Stay up to date with notifications from The Independent

Notifications can be managed in browser preferences.

Stabbing victim's mother attacks hostels 'danger'

Steve Boggan
Thursday 15 September 1994 23:02 BST
Comments

THE mother of a woman stabbed to death by a schizophrenic patient rejected the call for more hostels yesterday and urged the Government to provide extra hospitals for the mentally ill, writes Steve Boggan.

Sandra Sullivan, whose daughter Katie, 23, was a voluntary worker at a hostel, said the killing had exposed a dangerous lack of communication and accountability between psychiatrists and social workers that could lead to more attacks.
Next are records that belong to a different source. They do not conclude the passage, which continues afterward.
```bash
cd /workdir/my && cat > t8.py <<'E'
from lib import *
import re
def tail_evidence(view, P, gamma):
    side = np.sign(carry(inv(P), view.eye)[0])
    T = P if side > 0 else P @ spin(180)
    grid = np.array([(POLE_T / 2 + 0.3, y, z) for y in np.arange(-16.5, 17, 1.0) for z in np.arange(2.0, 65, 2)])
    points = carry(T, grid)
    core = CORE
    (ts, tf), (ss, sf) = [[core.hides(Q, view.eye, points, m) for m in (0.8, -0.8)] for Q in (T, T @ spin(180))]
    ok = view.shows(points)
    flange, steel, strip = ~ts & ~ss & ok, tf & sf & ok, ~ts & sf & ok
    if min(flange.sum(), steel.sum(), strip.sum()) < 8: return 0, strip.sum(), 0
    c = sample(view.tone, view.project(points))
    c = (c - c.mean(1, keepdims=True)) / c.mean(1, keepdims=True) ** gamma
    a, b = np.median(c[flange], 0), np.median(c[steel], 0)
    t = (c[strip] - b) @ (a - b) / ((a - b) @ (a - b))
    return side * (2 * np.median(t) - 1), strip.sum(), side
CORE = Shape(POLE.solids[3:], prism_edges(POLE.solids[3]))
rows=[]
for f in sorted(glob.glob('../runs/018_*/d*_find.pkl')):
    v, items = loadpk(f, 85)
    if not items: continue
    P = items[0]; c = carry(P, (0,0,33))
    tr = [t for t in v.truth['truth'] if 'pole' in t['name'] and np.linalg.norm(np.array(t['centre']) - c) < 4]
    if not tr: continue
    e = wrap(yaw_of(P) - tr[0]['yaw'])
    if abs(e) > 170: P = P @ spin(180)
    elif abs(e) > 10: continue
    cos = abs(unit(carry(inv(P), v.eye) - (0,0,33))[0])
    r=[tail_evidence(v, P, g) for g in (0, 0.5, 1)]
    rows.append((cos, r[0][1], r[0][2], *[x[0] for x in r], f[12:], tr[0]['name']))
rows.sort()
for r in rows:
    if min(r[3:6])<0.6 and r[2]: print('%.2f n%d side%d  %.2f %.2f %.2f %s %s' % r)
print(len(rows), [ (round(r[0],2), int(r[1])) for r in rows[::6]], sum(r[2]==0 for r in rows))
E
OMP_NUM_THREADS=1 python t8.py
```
Katie, a psychology graduate, was stabbed 14 times by Erhi Inweh, 22, in October 1992. Inweh, who is now being treated at Broadmoor hospital, was a resident of a hostel run by the mental health charity Mind in Kingston upon Thames, south-west London.

Patients with a history of violence should not be accepted by such hostels, but no one had told staff or Inweh's social worker that she had tried to kill someone once before. She believed that Katie was the anti-Christ and attacked her with a carving knife.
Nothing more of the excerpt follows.